Division of Cardiology, University of Miami Miller School of Medicine, Miami, Florida.
JAMA Cardiol. 2017 Jun 1;2(6):689-694. doi: 10.1001/jamacardio.2017.0266.
High-resolution stratification of risk of sudden cardiac arrest (SCA) in individual patients is a tool that is necessary for achieving effective and efficient application of data generated by population-based research. This concept is at the core of initiatives for merging cost effectiveness with maximized clinical efficiency and individual patient treatment.
For this review, we analyzed data on sudden cardiac death and SCA available from population studies that included large longitudinal and cross-sectional databases, observational cohort studies, and randomized clinical trials. In the context of population science, we treated clinical trials as small, scientifically rigid population studies that generate outcomes focused on defined segments of the population. Application of probabilistic outcomes from these available sources to individual patients generally and patients at risk for SCA and sudden cardiac death in particular is limited by the diversity of the study population based on inclusion criteria and/or the absence of uniformly large effect sizes. Limited information is available on the requirements for defining small high-risk density subgroups that would lead to identification of individuals at a sufficiently high probability of SCA to have a significant effect on clinical decision making.

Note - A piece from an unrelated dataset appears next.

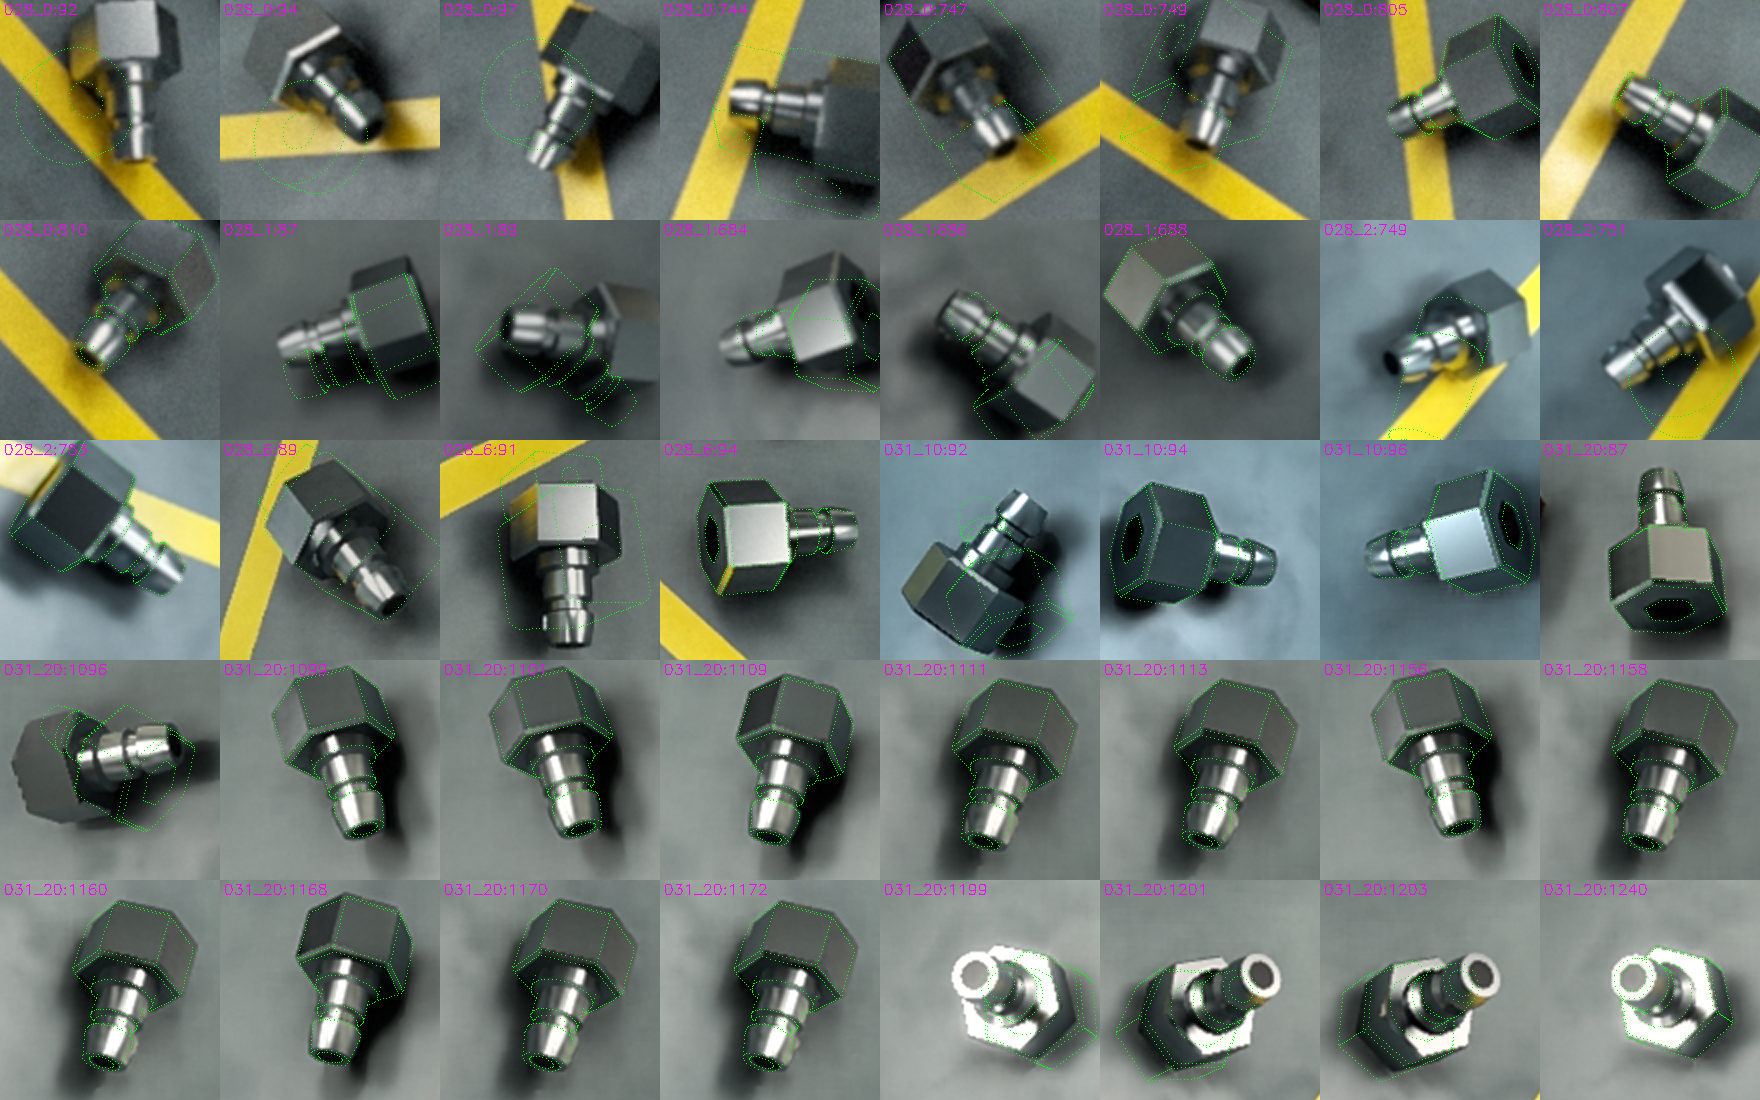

Synthesis of available population and clinical science data demonstrates the limitations for prediction and prevention of SCA and sudden cardiac death and provides justification for a research mandate for improving risk prediction at the level of individual patients. This leads to suggested approaches to new data generation and required research funding to address this large public health burden.
对个体发生心搏骤停 (SCA) 的风险进行高分辨率分层是将基于人群的研究产生的数据有效且高效应用的必要工具。这一概念是将成本效益与最大化临床效率和个体患者治疗相结合的举措的核心。
在这项综述中,我们分析了来自人群研究的关于心源性猝死和 SCA 的数据,这些研究包括大型纵向和横断面数据库、观察性队列研究和随机临床试验。在人群科学的背景下,我们将临床试验视为小型、科学严格的人群研究,这些研究产生的结果集中在人群的特定部分。将这些可用来源的概率结果应用于个体患者,特别是 SCA 和心源性猝死风险患者,受到研究人群基于纳入标准的多样性和/或缺乏统一的大效应大小的限制。关于定义将导致足够高的 SCA 发生概率以对临床决策产生重大影响的个体的小高危密度亚组的要求的信息有限。
对现有人群和临床科学数据的综合分析表明,预测和预防 SCA 和心源性猝死存在局限性,并为提高个体患者风险预测的研究任务提供了依据。这导致了提出新的数据生成方法和所需研究资金的建议,以解决这一重大公共卫生负担。